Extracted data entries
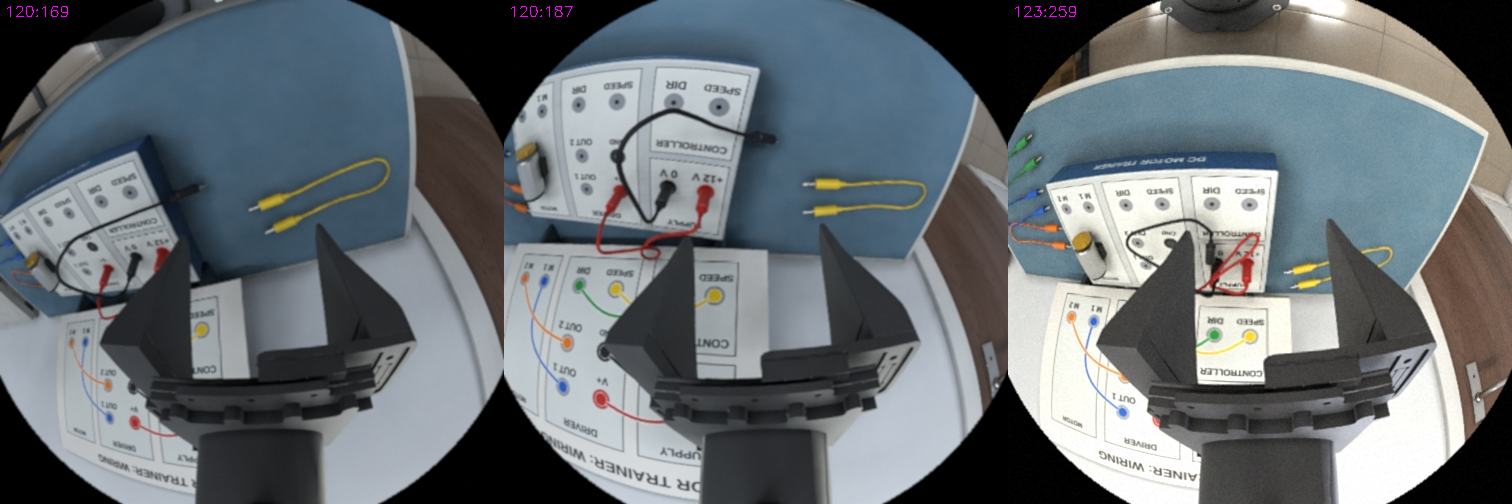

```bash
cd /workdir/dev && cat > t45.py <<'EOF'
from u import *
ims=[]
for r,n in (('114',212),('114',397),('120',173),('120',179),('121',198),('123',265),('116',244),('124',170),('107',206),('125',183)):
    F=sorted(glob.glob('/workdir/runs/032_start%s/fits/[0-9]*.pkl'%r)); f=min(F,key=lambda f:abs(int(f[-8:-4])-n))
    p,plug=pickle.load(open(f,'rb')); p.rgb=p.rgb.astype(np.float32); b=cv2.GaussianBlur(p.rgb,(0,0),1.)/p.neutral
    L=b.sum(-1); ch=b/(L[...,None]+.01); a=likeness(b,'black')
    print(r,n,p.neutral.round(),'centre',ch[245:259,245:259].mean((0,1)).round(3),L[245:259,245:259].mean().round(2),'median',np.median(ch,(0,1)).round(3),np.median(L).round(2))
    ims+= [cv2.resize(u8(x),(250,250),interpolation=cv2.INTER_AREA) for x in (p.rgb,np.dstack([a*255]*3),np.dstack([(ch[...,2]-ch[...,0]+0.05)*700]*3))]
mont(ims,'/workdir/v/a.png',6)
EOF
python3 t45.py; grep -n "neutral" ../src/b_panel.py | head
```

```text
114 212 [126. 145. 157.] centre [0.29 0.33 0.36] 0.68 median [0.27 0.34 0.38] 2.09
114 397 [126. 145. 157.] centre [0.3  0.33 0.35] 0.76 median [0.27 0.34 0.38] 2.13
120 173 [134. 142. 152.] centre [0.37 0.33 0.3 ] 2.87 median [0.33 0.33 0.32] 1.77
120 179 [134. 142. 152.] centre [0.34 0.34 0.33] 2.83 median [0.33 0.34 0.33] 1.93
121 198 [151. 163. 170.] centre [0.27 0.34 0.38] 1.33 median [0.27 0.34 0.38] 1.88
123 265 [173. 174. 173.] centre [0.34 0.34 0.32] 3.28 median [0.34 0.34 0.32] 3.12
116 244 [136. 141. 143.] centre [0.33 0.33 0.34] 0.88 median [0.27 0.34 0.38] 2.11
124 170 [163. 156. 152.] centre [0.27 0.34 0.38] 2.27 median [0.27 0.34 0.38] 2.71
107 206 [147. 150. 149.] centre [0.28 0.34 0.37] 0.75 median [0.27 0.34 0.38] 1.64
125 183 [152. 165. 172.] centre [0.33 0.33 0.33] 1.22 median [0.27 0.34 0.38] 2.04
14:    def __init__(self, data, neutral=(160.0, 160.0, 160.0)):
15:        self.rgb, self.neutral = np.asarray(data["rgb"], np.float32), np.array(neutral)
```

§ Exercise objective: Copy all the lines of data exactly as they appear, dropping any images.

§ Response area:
```bash
cd /workdir/dev && cat > t45.py <<'EOF'
from u import *
ims=[]
for r,n in (('114',212),('114',397),('120',173),('120',179),('121',198),('123',265),('116',244),('124',170),('107',206),('125',183)):
    F=sorted(glob.glob('/workdir/runs/032_start%s/fits/[0-9]*.pkl'%r)); f=min(F,key=lambda f:abs(int(f[-8:-4])-n))
    p,plug=pickle.load(open(f,'rb')); p.rgb=p.rgb.astype(np.float32); b=cv2.GaussianBlur(p.rgb,(0,0),1.)/p.neutral
    L=b.sum(-1); ch=b/(L[...,None]+.01); a=likeness(b,'black')
    print(r,n,p.neutral.round(),'centre',ch[245:259,245:259].mean((0,1)).round(3),L[245:259,245:259].mean().round(2),'median',np.median(ch,(0,1)).round(3),np.median(L).round(2))
    ims+= [cv2.resize(u8(x),(250,250),interpolation=cv2.INTER_AREA) for x in (p.rgb,np.dstack([a*255]*3),np.dstack([(ch[...,2]-ch[...,0]+0.05)*700]*3))]
mont(ims,'/workdir/v/a.png',6)
EOF
python3 t45.py; grep -n "neutral" ../src/b_panel.py | head
```

```text
114 212 [126. 145. 157.] centre [0.29 0.33 0.36] 0.68 median [0.27 0.34 0.38] 2.09
114 397 [126. 145. 157.] centre [0.3  0.33 0.35] 0.76 median [0.27 0.34 0.38] 2.13
120 173 [134. 142. 152.] centre [0.37 0.33 0.3 ] 2.87 median [0.33 0.33 0.32] 1.77
120 179 [134. 142. 152.] centre [0.34 0.34 0.33] 2.83 median [0.33 0.34 0.33] 1.93
121 198 [151. 163. 170.] centre [0.27 0.34 0.38] 1.33 median [0.27 0.34 0.38] 1.88
123 265 [173. 174. 173.] centre [0.34 0.34 0.32] 3.28 median [0.34 0.34 0.32] 3.12
116 244 [136. 141. 143.] centre [0.33 0.33 0.34] 0.88 median [0.27 0.34 0.38] 2.11
124 170 [163. 156. 152.] centre [0.27 0.34 0.38] 2.27 median [0.27 0.34 0.38] 2.71
107 206 [147. 150. 149.] centre [0.28 0.34 0.37] 0.75 median [0.27 0.34 0.38] 1.64
125 183 [152. 165. 172.] centre [0.33 0.33 0.33] 1.22 median [0.27 0.34 0.38] 2.04
14:    def __init__(self, data, neutral=(160.0, 160.0, 160.0)):
15:        self.rgb, self.neutral = np.asarray(data["rgb"], np.float32), np.array(neutral)
```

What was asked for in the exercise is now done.